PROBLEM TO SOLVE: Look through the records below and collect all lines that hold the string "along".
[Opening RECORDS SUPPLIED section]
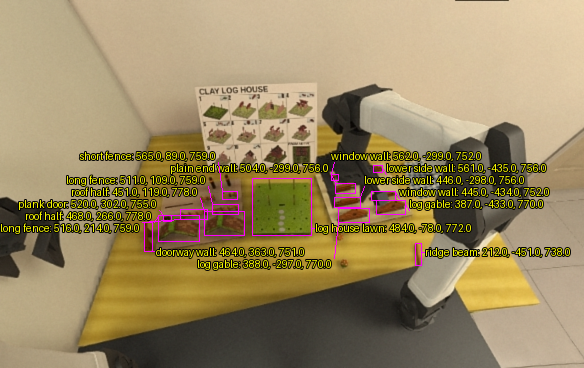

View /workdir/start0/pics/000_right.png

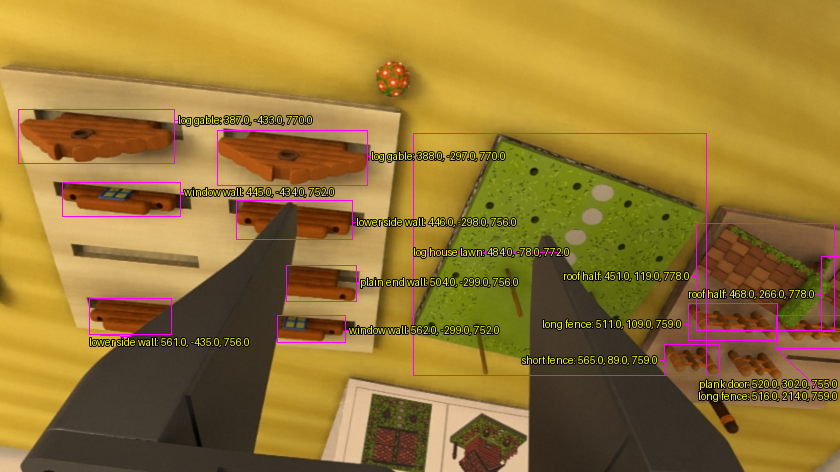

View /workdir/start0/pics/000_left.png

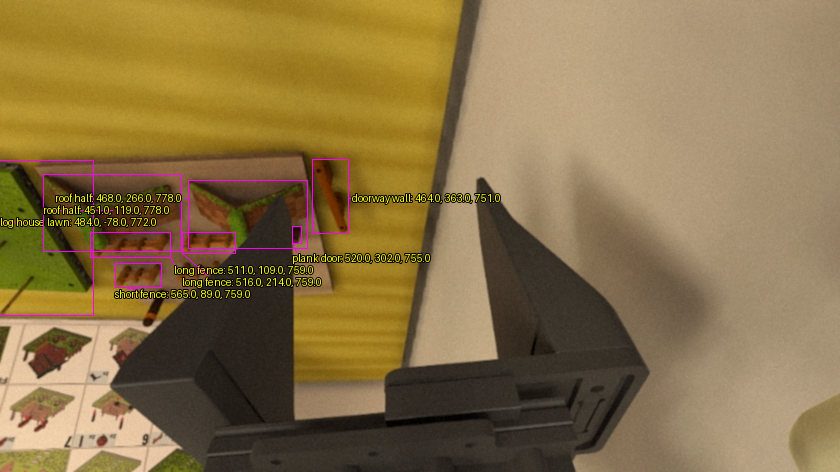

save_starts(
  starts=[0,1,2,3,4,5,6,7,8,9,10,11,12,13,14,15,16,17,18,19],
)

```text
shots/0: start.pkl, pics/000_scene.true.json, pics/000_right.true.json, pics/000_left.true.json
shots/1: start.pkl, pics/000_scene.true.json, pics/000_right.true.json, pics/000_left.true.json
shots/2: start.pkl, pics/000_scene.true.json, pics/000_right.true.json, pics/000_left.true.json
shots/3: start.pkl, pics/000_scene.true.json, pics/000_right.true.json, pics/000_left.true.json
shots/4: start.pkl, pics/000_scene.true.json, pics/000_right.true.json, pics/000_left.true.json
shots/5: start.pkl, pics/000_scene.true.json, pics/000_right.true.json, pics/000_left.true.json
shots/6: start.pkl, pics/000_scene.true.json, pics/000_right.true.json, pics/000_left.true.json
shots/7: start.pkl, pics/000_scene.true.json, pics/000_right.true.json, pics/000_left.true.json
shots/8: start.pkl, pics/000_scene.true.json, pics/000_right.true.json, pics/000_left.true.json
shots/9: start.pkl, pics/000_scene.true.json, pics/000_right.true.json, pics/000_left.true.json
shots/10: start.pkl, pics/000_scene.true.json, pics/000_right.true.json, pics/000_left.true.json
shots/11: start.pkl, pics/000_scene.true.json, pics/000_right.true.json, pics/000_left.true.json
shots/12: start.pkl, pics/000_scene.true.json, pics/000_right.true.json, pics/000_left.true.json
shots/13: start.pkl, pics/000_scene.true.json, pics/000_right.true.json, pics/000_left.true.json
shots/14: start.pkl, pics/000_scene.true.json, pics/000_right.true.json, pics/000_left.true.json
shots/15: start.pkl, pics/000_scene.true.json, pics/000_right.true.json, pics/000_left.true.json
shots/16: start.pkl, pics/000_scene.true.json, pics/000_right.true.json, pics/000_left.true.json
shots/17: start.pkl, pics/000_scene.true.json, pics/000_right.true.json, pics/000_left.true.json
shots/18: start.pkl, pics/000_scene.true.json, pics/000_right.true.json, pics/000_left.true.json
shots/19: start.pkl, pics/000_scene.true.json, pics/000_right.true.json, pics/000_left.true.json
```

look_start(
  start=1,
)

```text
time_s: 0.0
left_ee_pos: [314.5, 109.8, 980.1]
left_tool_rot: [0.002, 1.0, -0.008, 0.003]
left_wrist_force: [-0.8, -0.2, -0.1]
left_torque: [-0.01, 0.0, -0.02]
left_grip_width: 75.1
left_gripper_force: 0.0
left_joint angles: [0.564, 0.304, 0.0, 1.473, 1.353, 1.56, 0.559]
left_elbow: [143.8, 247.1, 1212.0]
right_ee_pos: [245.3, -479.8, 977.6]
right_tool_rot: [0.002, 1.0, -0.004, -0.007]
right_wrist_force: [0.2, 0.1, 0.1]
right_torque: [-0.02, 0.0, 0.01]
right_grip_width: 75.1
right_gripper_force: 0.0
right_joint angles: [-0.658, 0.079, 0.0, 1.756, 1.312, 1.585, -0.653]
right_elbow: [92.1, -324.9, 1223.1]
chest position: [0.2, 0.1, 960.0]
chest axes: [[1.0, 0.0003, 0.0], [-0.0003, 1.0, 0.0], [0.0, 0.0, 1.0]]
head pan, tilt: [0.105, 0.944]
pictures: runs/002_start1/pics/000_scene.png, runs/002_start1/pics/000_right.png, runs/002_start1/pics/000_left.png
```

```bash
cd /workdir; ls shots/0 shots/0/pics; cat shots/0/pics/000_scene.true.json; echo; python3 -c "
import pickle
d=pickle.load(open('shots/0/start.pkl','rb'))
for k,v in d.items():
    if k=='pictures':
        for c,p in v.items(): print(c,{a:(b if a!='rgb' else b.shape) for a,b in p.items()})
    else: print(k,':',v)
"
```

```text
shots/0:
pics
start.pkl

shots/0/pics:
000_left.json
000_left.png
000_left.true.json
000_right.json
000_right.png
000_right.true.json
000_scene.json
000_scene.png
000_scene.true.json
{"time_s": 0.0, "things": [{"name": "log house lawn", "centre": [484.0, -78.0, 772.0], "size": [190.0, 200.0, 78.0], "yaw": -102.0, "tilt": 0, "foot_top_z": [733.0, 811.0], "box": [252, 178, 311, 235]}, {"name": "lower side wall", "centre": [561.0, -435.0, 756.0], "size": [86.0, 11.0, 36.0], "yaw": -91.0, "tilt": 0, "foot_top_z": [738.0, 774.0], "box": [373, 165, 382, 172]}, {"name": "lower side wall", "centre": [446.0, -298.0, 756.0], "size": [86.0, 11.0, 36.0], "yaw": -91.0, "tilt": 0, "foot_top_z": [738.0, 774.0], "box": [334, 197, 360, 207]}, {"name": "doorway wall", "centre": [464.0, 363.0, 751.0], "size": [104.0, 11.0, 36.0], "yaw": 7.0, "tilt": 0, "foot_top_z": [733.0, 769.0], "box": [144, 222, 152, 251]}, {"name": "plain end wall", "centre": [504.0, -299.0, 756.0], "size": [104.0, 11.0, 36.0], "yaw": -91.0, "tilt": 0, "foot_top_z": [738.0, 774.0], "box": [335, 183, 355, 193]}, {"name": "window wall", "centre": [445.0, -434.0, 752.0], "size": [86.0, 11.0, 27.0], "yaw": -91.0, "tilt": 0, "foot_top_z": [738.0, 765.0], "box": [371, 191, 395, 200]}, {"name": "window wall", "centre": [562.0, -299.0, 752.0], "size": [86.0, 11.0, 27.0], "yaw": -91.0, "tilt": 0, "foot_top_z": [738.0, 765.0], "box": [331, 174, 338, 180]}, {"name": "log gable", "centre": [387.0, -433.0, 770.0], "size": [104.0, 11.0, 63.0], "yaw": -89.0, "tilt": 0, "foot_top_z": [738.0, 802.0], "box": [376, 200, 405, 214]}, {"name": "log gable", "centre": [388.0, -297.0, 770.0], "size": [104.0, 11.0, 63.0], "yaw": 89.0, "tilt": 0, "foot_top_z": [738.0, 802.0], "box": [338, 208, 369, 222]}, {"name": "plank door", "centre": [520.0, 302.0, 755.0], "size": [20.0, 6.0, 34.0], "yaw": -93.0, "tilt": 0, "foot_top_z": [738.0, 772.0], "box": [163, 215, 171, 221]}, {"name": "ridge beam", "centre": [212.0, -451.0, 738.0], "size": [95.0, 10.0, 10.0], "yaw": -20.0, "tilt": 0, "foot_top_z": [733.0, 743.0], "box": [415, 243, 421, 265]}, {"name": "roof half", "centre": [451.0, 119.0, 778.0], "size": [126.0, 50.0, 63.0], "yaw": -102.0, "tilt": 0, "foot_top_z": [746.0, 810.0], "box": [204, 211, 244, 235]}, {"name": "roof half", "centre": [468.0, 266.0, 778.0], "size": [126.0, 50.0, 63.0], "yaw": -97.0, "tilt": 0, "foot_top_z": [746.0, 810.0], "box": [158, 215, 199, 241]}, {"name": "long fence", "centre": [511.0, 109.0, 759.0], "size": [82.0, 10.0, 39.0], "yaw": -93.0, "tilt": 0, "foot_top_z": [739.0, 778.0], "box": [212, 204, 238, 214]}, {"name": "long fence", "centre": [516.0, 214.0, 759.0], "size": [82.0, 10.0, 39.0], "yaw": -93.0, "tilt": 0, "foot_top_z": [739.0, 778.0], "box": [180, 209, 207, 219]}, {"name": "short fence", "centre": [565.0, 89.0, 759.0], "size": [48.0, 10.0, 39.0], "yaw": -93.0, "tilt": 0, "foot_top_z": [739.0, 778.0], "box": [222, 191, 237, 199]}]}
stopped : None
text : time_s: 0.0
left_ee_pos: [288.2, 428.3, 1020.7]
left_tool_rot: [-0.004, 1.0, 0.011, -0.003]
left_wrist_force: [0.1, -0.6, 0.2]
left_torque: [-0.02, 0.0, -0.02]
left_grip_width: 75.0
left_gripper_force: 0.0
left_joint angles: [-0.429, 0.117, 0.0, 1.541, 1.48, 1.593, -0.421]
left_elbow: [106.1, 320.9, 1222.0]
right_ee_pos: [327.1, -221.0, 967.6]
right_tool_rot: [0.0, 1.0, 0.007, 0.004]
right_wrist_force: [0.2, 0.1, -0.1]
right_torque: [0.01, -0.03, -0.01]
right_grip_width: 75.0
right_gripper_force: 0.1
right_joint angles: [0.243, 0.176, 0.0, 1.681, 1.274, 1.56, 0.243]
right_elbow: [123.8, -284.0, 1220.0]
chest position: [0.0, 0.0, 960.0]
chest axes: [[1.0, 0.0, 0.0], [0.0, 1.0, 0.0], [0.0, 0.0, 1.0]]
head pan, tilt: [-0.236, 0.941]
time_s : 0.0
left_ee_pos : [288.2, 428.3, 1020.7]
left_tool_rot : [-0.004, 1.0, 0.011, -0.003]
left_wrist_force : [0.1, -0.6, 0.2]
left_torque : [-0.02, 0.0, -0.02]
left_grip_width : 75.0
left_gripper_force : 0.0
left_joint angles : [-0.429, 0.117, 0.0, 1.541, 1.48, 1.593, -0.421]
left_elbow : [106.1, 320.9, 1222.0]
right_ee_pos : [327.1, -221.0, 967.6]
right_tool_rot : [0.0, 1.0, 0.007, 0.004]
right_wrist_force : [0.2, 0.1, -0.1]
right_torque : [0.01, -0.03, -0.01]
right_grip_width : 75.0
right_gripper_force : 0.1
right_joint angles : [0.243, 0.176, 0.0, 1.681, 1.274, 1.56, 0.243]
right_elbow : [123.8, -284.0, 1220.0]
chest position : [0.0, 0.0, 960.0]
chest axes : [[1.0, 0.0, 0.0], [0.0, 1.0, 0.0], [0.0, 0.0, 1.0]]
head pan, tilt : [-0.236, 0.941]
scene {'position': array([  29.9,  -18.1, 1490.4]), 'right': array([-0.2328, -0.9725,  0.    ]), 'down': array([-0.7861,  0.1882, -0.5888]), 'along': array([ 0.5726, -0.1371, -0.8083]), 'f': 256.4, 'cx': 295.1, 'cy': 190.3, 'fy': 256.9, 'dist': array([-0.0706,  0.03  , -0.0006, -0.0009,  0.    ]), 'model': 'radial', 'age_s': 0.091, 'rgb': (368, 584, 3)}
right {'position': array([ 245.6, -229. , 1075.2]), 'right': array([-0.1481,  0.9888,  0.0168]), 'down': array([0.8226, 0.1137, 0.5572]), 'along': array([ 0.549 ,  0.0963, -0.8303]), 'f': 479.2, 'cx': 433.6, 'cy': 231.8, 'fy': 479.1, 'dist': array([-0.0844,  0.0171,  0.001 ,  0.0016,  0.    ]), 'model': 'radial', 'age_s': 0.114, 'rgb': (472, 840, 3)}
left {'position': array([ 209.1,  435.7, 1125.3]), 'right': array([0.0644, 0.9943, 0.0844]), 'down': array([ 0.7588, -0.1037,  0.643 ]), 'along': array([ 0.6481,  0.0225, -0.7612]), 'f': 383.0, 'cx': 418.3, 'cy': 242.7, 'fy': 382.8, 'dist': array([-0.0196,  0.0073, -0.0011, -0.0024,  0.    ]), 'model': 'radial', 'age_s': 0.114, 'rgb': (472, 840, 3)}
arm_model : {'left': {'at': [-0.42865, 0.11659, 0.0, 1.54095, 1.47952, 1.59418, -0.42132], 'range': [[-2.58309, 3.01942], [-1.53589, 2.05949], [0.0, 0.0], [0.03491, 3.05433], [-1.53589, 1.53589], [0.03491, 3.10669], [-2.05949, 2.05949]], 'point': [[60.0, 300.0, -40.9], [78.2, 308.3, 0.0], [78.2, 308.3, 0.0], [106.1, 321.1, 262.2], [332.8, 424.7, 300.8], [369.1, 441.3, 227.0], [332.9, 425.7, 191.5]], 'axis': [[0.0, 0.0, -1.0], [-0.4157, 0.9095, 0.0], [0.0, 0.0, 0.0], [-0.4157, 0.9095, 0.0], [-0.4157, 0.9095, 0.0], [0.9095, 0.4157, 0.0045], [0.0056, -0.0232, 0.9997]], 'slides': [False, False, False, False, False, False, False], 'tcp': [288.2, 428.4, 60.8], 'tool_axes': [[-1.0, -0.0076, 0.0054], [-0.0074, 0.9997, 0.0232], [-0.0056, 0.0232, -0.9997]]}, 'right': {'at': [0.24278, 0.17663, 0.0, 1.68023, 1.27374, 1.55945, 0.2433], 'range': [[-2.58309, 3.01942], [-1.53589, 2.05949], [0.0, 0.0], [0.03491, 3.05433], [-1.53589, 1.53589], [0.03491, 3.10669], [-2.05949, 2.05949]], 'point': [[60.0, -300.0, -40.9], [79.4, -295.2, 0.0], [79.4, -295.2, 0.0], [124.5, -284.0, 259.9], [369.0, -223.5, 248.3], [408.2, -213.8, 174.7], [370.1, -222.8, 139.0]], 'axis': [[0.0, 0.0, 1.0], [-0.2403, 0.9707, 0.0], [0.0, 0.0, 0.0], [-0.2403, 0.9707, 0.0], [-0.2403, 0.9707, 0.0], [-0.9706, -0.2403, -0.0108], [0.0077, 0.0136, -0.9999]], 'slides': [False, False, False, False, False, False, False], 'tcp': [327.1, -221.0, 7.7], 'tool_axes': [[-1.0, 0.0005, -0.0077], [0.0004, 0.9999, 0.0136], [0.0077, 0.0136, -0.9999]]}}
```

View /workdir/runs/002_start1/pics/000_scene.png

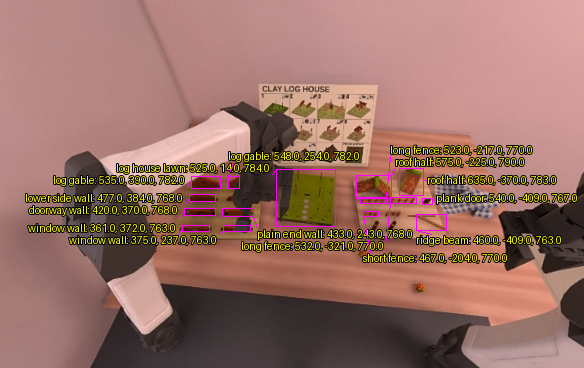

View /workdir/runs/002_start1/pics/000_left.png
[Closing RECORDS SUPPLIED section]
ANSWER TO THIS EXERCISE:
scene {'position': array([  29.9,  -18.1, 1490.4]), 'right': array([-0.2328, -0.9725,  0.    ]), 'down': array([-0.7861,  0.1882, -0.5888]), 'along': array([ 0.5726, -0.1371, -0.8083]), 'f': 256.4, 'cx': 295.1, 'cy': 190.3, 'fy': 256.9, 'dist': array([-0.0706,  0.03  , -0.0006, -0.0009,  0.    ]), 'model': 'radial', 'age_s': 0.091, 'rgb': (368, 584, 3)}
right {'position': array([ 245.6, -229. , 1075.2]), 'right': array([-0.1481,  0.9888,  0.0168]), 'down': array([0.8226, 0.1137, 0.5572]), 'along': array([ 0.549 ,  0.0963, -0.8303]), 'f': 479.2, 'cx': 433.6, 'cy': 231.8, 'fy': 479.1, 'dist': array([-0.0844,  0.0171,  0.001 ,  0.0016,  0.    ]), 'model': 'radial', 'age_s': 0.114, 'rgb': (472, 840, 3)}
left {'position': array([ 209.1,  435.7, 1125.3]), 'right': array([0.0644, 0.9943, 0.0844]), 'down': array([ 0.7588, -0.1037,  0.643 ]), 'along': array([ 0.6481,  0.0225, -0.7612]), 'f': 383.0, 'cx': 418.3, 'cy': 242.7, 'fy': 382.8, 'dist': array([-0.0196,  0.0073, -0.0011, -0.0024,  0.    ]), 'model': 'radial', 'age_s': 0.114, 'rgb': (472, 840, 3)}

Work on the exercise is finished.